Antivirals drugs: their role during a pandemic

November 2005

Pending the availability of vaccines, several antiviral drugs are expected to be useful for prophylaxis (prevention of illness) or treatment purposes. Two drugs (in the neuraminidase inhibitors class), oseltamivir (commercially known as Tamiflu) and zanamivir (commercially known as Relenza), have been shown, in laboratory studies, to reduce the severity and duration of illness caused by seasonal influenza. The efficacy of the neuraminidase inhibitors depends on their administration within 48 hours after symptom onset. For cases of human infection with H5N1, the drugs may reduce the severity of disease and improve prospects of survival, if administered early, but clinical data are limited. The H5N1 virus is expected to be susceptible to the neuraminidase inhibitors.

Another class of antiviral drugs, the M2 inhibitors amantadine and rimantadine, could potentially be used against pandemic influenza, but resistance to these drugs may develop rapidly and this could significantly limit their effectiveness. Some currently circulating avian H5N1 strains are fully resistant to the M2 inhibitors, while others remain fully susceptible.

For the neuraminidase inhibitors, the main constraints – which are substantial – involve limited production capacity and a price that is prohibitively high for many countries. Because of the complex and time-consuming manufacturing process, the sole manufacturer of oseltamivir is unable fully to meet demand and faces a backlog of orders. At present manufacturing capacity, which has recently quadrupled, it will take a decade to produce enough oseltamivir to treat 20% of the world’s population.

Since supplies are severely constrained, countries now stockpiling antiviral drugs need to decide in advance on priority groups for administration.
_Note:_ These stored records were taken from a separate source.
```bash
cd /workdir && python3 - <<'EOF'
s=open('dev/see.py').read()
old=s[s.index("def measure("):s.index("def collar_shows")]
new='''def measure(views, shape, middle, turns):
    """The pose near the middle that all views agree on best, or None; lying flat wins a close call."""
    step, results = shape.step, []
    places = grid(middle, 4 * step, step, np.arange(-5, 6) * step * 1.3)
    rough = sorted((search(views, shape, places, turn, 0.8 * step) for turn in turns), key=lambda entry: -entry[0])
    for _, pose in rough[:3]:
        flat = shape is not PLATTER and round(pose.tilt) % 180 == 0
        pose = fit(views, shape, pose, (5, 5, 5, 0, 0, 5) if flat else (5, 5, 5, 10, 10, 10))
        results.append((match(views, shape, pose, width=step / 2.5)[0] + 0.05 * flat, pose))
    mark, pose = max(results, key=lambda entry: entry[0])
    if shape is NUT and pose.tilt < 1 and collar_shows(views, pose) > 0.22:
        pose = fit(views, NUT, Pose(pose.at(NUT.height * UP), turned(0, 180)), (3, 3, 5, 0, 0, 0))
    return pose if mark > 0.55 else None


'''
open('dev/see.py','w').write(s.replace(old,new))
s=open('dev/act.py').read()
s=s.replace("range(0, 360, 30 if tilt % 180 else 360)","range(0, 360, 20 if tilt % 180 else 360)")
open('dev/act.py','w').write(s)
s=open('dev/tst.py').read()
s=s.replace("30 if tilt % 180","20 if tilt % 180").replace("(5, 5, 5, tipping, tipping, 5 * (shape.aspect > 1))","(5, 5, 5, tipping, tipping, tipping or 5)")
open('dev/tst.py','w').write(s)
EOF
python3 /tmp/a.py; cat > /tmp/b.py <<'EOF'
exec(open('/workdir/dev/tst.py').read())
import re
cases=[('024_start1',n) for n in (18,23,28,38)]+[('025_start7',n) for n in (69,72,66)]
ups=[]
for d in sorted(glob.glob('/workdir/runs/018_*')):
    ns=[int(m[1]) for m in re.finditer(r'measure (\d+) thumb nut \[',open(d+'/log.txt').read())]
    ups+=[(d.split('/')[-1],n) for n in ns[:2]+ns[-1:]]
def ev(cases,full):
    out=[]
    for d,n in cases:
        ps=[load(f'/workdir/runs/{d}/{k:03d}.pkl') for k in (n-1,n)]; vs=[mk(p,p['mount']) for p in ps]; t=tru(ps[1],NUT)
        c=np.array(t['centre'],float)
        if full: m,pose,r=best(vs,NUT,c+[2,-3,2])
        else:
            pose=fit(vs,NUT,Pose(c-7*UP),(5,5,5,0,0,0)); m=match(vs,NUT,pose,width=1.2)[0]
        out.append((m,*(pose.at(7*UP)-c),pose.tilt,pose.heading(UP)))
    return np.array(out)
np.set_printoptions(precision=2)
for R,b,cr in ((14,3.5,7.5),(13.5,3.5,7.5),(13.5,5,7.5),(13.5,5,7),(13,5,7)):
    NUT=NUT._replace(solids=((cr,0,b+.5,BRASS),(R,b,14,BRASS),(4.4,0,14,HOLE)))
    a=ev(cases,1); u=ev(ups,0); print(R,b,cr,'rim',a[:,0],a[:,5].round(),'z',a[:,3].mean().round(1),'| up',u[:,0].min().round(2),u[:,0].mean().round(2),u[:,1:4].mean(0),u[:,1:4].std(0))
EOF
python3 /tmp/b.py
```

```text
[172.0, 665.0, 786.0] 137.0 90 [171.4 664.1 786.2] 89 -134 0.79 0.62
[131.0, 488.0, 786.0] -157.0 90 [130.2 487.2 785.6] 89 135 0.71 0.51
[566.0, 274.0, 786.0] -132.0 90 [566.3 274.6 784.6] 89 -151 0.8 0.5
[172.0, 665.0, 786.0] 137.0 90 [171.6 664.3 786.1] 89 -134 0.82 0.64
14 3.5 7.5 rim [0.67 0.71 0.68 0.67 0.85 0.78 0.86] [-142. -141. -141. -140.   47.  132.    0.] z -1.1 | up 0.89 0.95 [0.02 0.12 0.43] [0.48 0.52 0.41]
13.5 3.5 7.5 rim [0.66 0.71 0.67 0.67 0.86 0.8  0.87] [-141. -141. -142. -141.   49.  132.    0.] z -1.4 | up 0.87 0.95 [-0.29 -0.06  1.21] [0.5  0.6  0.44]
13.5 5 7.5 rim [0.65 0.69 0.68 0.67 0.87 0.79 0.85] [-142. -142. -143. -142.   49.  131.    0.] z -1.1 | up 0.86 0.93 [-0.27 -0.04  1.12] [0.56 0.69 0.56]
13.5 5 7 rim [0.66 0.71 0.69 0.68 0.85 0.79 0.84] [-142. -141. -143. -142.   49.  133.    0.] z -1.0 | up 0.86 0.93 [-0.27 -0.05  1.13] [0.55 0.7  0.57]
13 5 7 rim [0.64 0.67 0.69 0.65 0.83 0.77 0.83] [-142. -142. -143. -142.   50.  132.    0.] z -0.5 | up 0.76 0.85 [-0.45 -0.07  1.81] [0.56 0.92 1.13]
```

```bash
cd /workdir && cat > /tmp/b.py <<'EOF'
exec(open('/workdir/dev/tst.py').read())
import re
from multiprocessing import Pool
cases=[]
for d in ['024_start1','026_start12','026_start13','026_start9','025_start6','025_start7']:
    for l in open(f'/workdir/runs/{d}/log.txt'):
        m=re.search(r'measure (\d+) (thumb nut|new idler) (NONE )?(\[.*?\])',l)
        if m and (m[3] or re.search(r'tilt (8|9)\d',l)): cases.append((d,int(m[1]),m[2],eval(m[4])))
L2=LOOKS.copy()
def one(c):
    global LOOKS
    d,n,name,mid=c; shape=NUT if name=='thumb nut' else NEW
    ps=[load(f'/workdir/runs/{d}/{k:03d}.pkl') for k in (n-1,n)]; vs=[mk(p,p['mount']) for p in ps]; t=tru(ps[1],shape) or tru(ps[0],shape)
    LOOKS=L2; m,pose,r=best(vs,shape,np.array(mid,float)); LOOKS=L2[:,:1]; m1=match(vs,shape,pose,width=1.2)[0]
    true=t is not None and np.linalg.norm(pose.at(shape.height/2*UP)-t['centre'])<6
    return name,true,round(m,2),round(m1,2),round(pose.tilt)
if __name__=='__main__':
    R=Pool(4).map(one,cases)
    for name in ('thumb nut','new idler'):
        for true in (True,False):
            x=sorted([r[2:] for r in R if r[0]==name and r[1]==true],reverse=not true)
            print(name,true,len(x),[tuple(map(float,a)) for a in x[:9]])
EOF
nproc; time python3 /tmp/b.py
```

Frontline health care workers would be an obvious first choice, but such decisions are the responsibility of governments. While antiviral drugs can confer some measure of protection pending the availability of vaccines, these drugs should not be used to perform the same public health function as vaccines – even if supplies would permit. The mass administration, for prophylactic purposes, of antiviral drugs to large numbers of healthy people for extended periods is not recommended, as this could accelerate the development of drug resistance.

Following a donation by industry, WHO will have a dedicated stockpile of antiviral drugs (oseltamivir), sufficient for 3 million treatment courses, by early 2006. These drugs are strictly reserved for use in the first areas affected by an emerging pandemic virus. Recent studies, based on mathematical modelling, suggest that these drugs could be used prophylactically near the start of a pandemic to reduce the risk that a fully transmissible virus will emerge or at least to delay its international spread, thus gaining time to augment vaccine supplies. The drugs will be stored centrally; WHO has considerable experience in the rapid despatch of medical supplies during emergencies.

The success of this strategy, which has never been tested, depends on several assumptions about the early behaviour of a pandemic virus, which cannot be known in advance. Success also depends on excellent surveillance and logistics capacity in the initially affected areas, combined with an ability to enforce movement restrictions in and out of the affected area. To increase the likelihood that early intervention using the WHO rapid-intervention stockpile of antiviral drugs will be successful, surveillance in affected countries needs to improve, particularly concerning the capacity to detect clusters of cases closely related in time and place.